Israel and China both reversed flows through quality infrastructure and competitive compensation. India can do it too. Over five years, the strategy implies about ₹13,000 crore of central investment. This includes ₹5,000 crore for NMSI endowments, ₹3,000 crore for fellowships and academies and the balance for endowment matching, Quant Corps, defence mathematics and coordination. Together with state and private co-funding the total ecosystem spending would be around ₹20,000 crore.

For the price of two cricket stadiums, India could fund the future of mathematics for a generation.

Learning from Global Models

The world offers clear precedents that demonstrate the strategic returns of investing in mathematics. A small 1970s number theory group at Hebrew University turned modest maths investment into a $10bn cybersecurity industry and enduring strategic edge for Israel.

China’s MATHAI initiative, launched in 2019 with $400mn annually, embeds mathematicians within firms like Huawei, Baidu, and Alibaba, generating 127 cryptographic patents and 89 AI optimisation breakthroughs by 2023.

The US invests $260–$300mn through the NSF and several billions annually when defence, health and private R&D are included. In 2023 alone, NSF-funded researchers produced 47 papers in the world’s top four math journals. US leadership in AI rests on decades of abstract work in optimisation and neural-network theory that now drives trillions of dollars of investment. The gap is widening and without urgent action, India will fall further behind.

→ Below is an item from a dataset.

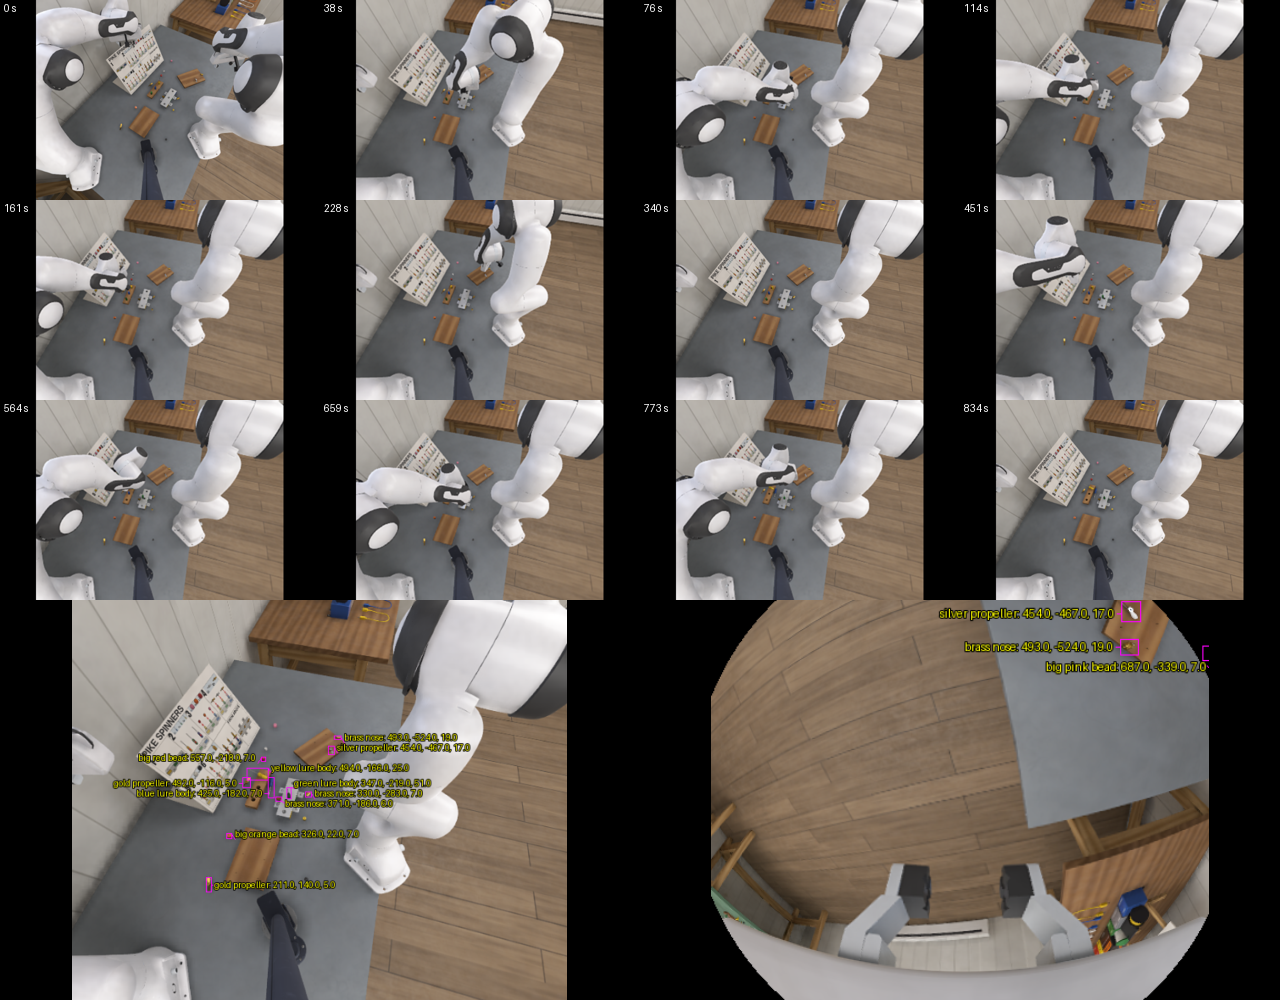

Conclusion: Mathematics and India’s Future

Mathematics is patient infrastructure. What we fund now will shape capability in the 2040s. In the century ahead, nations will be defined by how early they can solve unsolved problems. India must invest now in the minds that can shape the future before it arrives.

Ashish Kumar Singh is the Former Additional Chief Secretary at Skill Development and Innovation, Government of Maharashtra, and Distinguished Fellow at Observer Research Foundation.

The views expressed in this article are personal and do not represent the opinions or positions of any institution or organisation with which the author may be affiliated.